We’ve had world-class players before, but not of Salah’s level – and the alternative to giving him a new contract isn’t even worth imagining, writes Jeff Goulding.
In the post-match haze, amid the euphoria associated with Liverpool’s historic rout of Manchester United, one image stands out above all the rest.
On Instagram, a smiling Trent Alexander-Arnold posed with a grinning Mohamed Salah, and beneath the picture he had simply written the words: “Best in the world.”
His teammates know it, his manager and the supporters know it. Now it seems the whole world have finally caught up. In a rare moment of clarity and consensus, the jury of football opinion has returned a majority verdict, declaring Salah the best player on the planet.
Think about that for a moment, a player once ridiculously declared a “one-season wonder,” who cost Liverpool a mere £36 million just four years ago and who most of us thought was a decent winger who might improve the squad is now without equal in the world of football.
The Messi and Ronaldo hegemony is over, the kings are dead, long live the Egyptian King.
Liverpool have been here before in recent times. Players like Fernando Torres and Luis Suarez both arrived full of promise and reached stratospheric heights in a Liverpool shirt, only to leave for what they believed was greener grass.
Anfield had been a stepping stone for them and though we fumed and bemoaned the situation, deep down inside we could all understand it. Liverpool then were a million miles away from being able to satisfy Fernando’s and Luis’s aspirations.
This is different
Since then, the changes around L4 have been nothing short of seismic.
The team built by Jurgen Klopp is no rung on a ladder, no stop-gap on the way to greater things. Liverpool FC in 2021 are the ultimate destination for the world’s best players. They currently boast the best full backs and centre back in the game and the best keeper, and in Salah they have a player who I believe will one day be regarded as the club’s greatest ever player.
His numbers are incredible and each week he ascends to new heights of brilliance. This in no way undermines the achievements of those who’ve gone before.
It was no slight to Elisha Scott to declare Ray Clemence Liverpool’s greatest keeper, Kenny’s magnificence did not undermine Keegan’s greatness and it was no insult to Sir Roger to call Ian Rush the club’s greatest striker. Neither does it demean the achievements of Steven Gerrard to state the bleeding obvious, Salah has discovered new levels and he’s currently completing them on his own.
All of this means we must draw the inescapable conclusion, that the man is irreplaceable.

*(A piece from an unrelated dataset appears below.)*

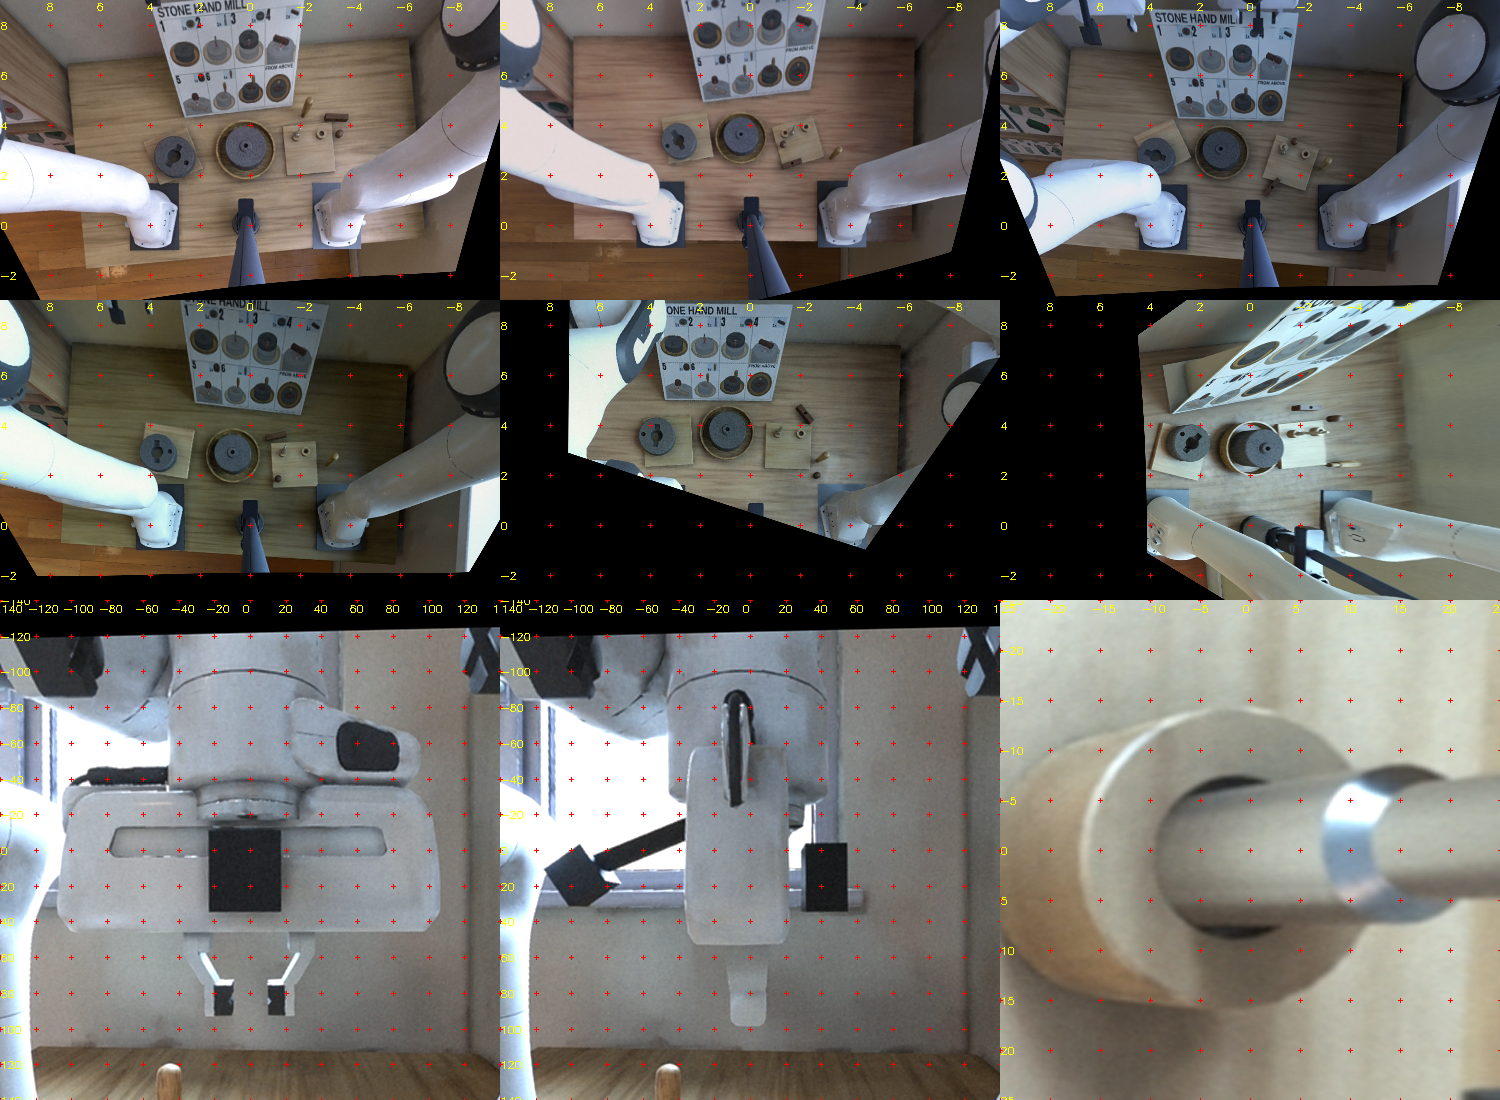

There is no one in world football who can do what Mo does and certainly nobody better. At 29 and at his peak physically and in terms of ability, Salah has years ahead of him at the highest level. And, get this, he wants to stay until his last ball is kicked.
This is a situation few of us dreamt was possible just five years ago. The best player in world football playing at Anfield and not wanting to go anywhere else. Not for the first time however, the only thing capable of taking a wrecking ball to this dream scenario is Liverpool FC themselves.
The price of keeping Salah
It has been reported that the price of keeping Salah at the club is £400,000 per week – or to put that in context, £83.2 million over four years. Talks, we are led to believe, have hit stalemate.
Of course, in these days of food poverty and social collapse, this is an obscene sum of money. In the context of the pandemic and its impact on club finances, it absolutely presents the Anfield hierarchy with a challenge. But it is one they simply must meet, on both footballing and economic grounds.
To replace Salah would cost Liverpool anywhere between £150-200 million, and realistically that does not guarantee a like-for-like replacement.
Of course, a player signed to take Mo’s place in the team would also command a huge salary. Suddenly that £83.2 million doesn’t sound such a big deal does it?
It may be an indictment of football’s bloated bubble that you can make any kind of argument for paying a footballer £400,000 per week, but here we are. Where all this will end up is anyone’s guess. How long before we are debating the merits of the first £1 million per week contract, and is any of this sustainable? I doubt it.
However, the cold hard reality is that allowing Salah to leave potentially on a free transfer in 18 months time would be criminally negligent in footballing terms, and, assuming the club isn’t planning a period of mediocrity to follow the exuberance of the last five years, giving Salah what he wants is, amazingly, the least expensive option.
In the build-up to his side’s rout of the club’s bitterest rivals, Jurgen Klopp teased that Mohamed Salah can get even better. That’s a frightening prospect for our opponents.
Even more terrifying for us is the prospect that he may hit his best form wearing the shirt of another team. We can only pray that this doesn’t happen and as the boss suggested, we see the Egyptian King hit the pinnacle with a Liverbird on his chest.
Get it done Liverpool, there is no alternative.